— Стоять на рельсах петербургского трамвая, видеть город в бинокль, иметь возможность громить его из пушек и не овладеть им?! — снижая голос до свистящего шепота, продолжал Гитлер.
Неожиданно он вскочил и выбежал из-за стола. В бриджах и ночных туфлях, в расстегнутой нижней рубашке, из которой высовывались худые ключицы, Гитлер метался по комнате и, потрясая кулаками, кричал:
— Три месяца я держал на северо-востоке две армии — сотни тысяч солдат, танки, целый воздушный флот, — в то время как мои дивизии под Смоленском истекали кровью! Я спрашиваю: зачем, к чему?! Для того чтобы и сегодня стоять под Петербургом в бессилии, подобно загипнотизированной курице, которая не в состоянии перешагнуть меловую черту?!

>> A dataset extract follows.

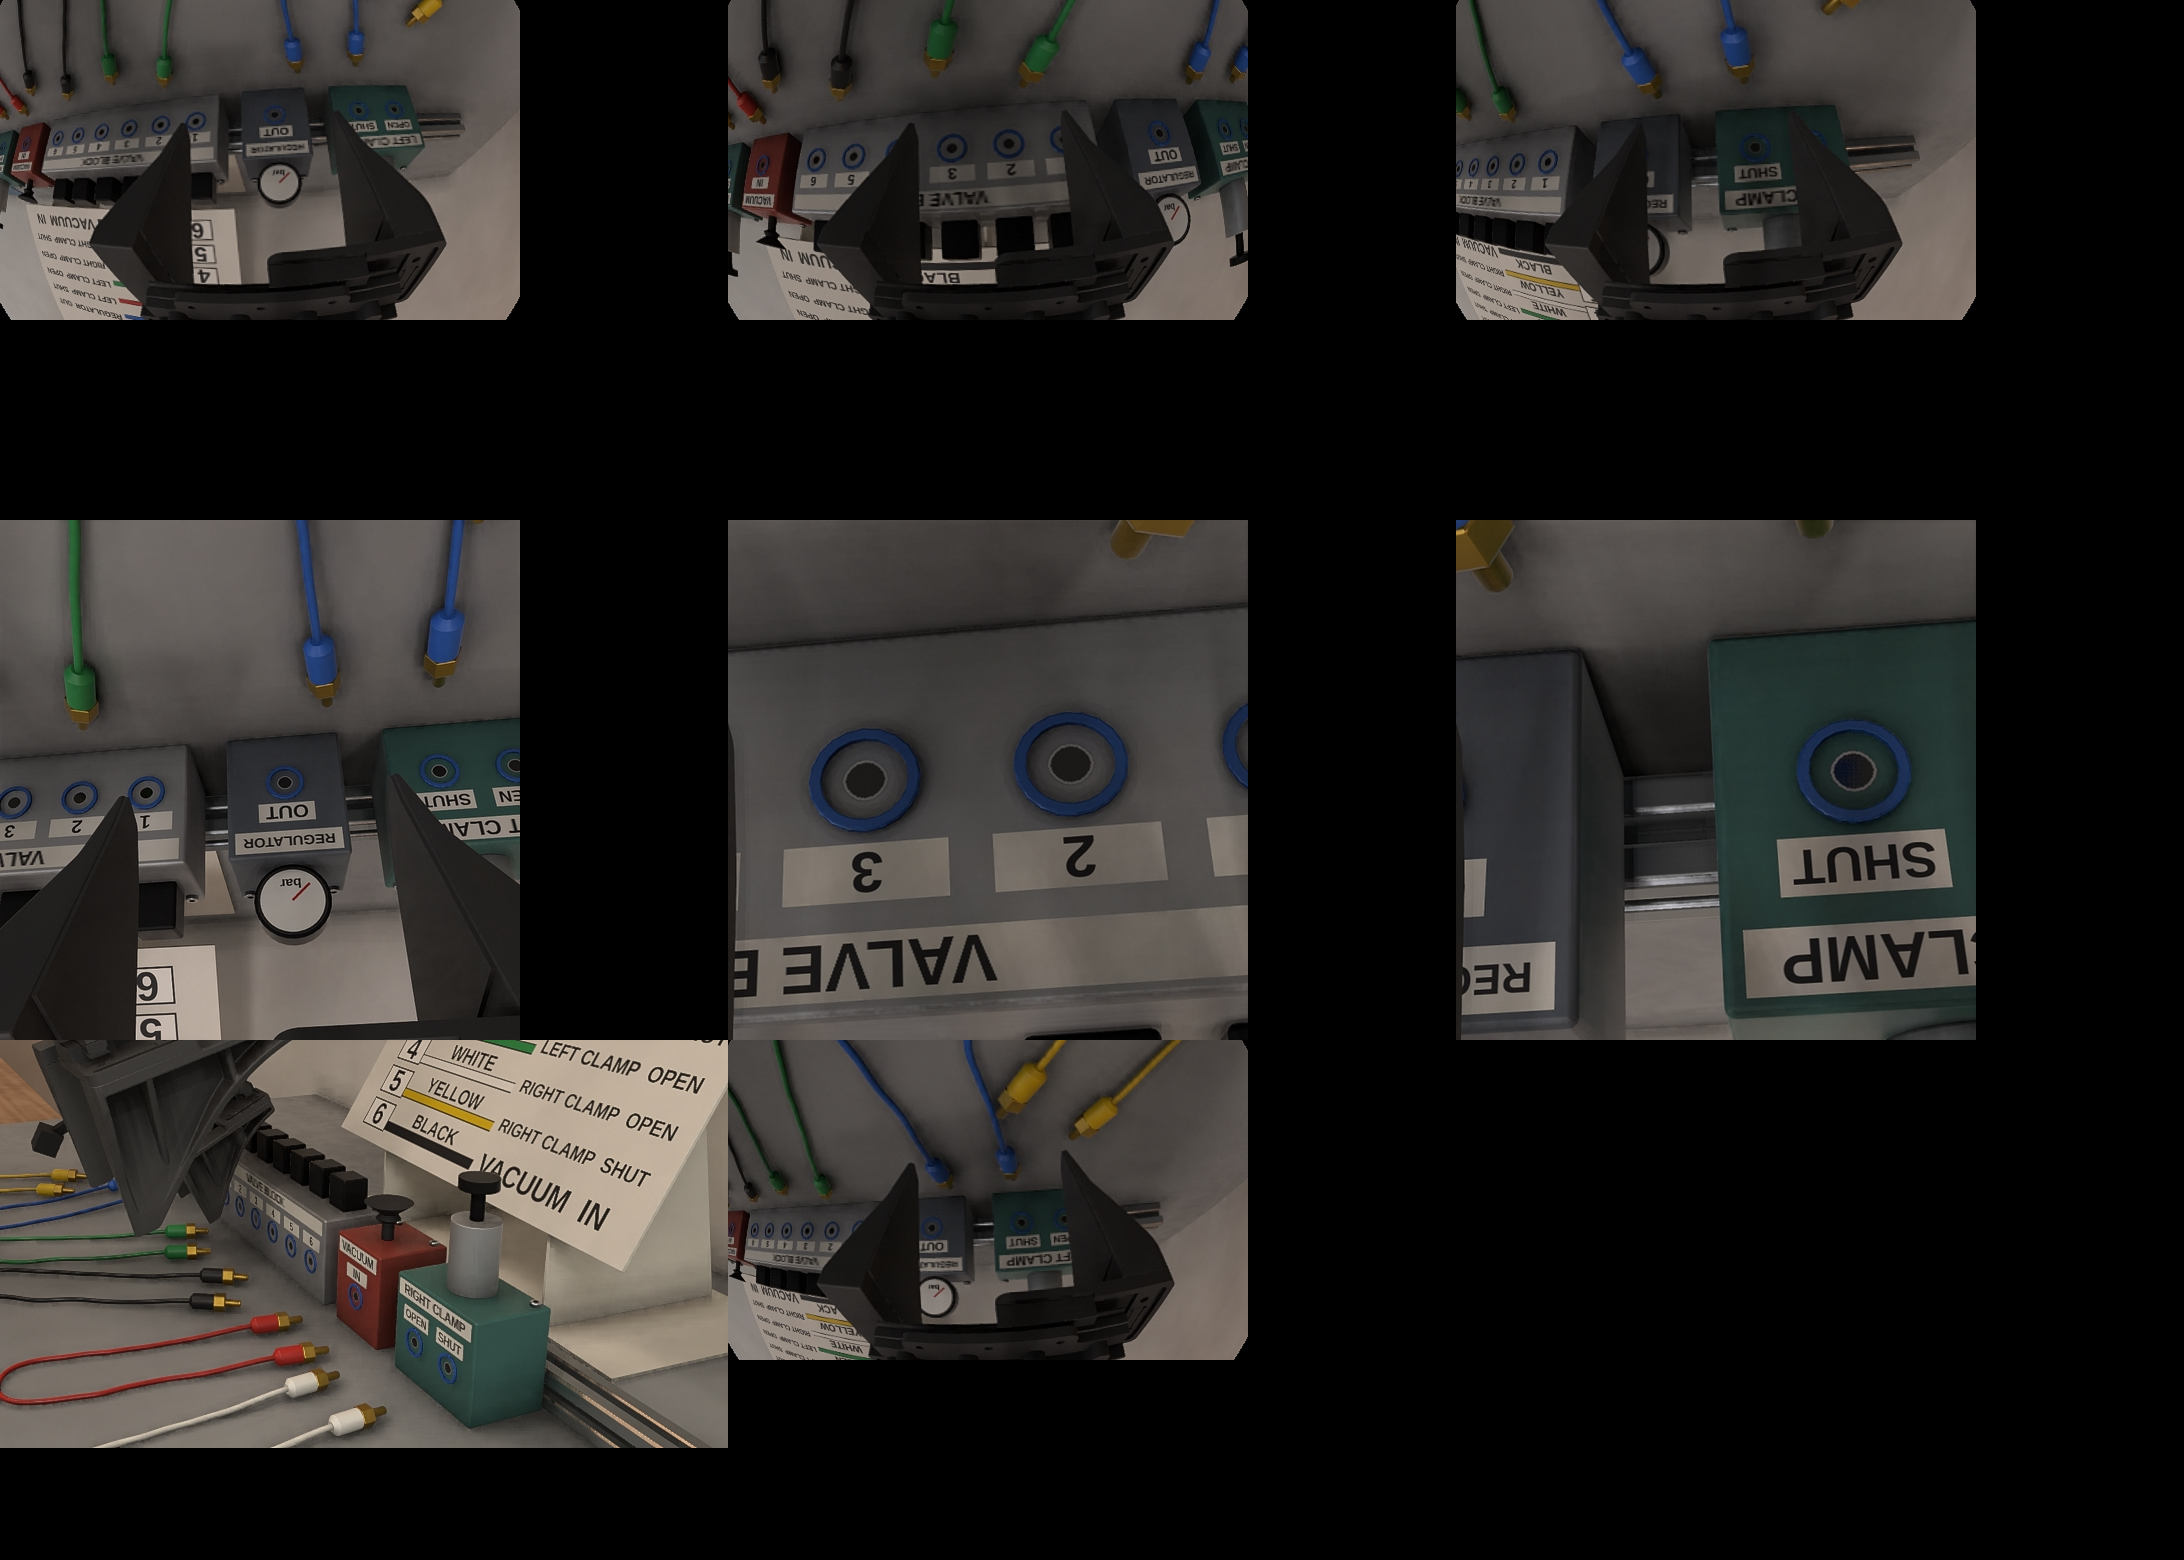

Гальдер тоже вскочил и стоял неподвижно, боясь опустить голову.
— Импотенты, тупые фельдфебели, лизоблюды! — кричал Гитлер. — Вы недостойны моего гения, недостойны дышать со мной одним воздухом, вы украли у меня победу! Я должен был еще месяц, еще полтора месяца назад быть в Петербурге, а сегодня уже в Москве! Чем ответите вы мне за позор?! Своими жизнями? Но вы недостойны даже пули, даже топора! Петли — вот чего вы заслуживаете, петли, петли, петли!
Он стоял почти вплотную к Гальдеру и потрясал кулаками над его головой. Казалось, еще минута, и он ударит начальника генштаба.
«Пес, бешеная собака, — подумал в бессильной ненависти Гальдер. — Тебя надо было пристрелить еще три года назад!» И тут же похолодел от ужаса, представив, что Гитлер каким-то образом сможет прочесть его мысли.
Но, будучи не в силах справиться с собой, побелевший от страха и обиды, он все же не выдержал и сказал то, чего не должен был говорить.
— Мой фюрер, — проговорил Гальдер сдавленным голосом, — вы сегодня были бы уже в Москве, если бы прислушались к моему мнению, если бы поверили Гудериану тогда, в августе…
Эти негромко произнесенные слова произвели на Гитлера совершенно неожиданное действие. Он вдруг застыл с поднятыми вверх кулаками, слышно было только его хриплое, прерывистое дыхание.
Потом медленно опустил руки, по-утиному вытянул шею и, почти касаясь своим лицом лица генерала, громким шепотом произнес:
— Вы полагаете, что были правы, сопротивляясь моей воле, Гальдер?.. Я вытравлю из вас этот дух Цоссена! Вытравлю до конца!
Гальдер почувствовал, что у него немеют руки и ноги: в Цоссене располагался штаб сухопутных войск в 1938 году. «Значит, знает, все знает?!» — в страхе подумал генерал.
Что ответить? Промолчать? Сделать вид, что не понимает зловещего смысла этих слов, что намек до него не дошел? Задать недоуменный вопрос? И если Гитлер разъяснит, чтó именно имел в виду, то все отрицать? Или, наоборот, признаться, что по глупости сомневался в быстром завершении западного похода и, лелея ту же, что и фюрер, мечту — ударить по России, — высказывал сожаление в связи с отсрочкой этого удара?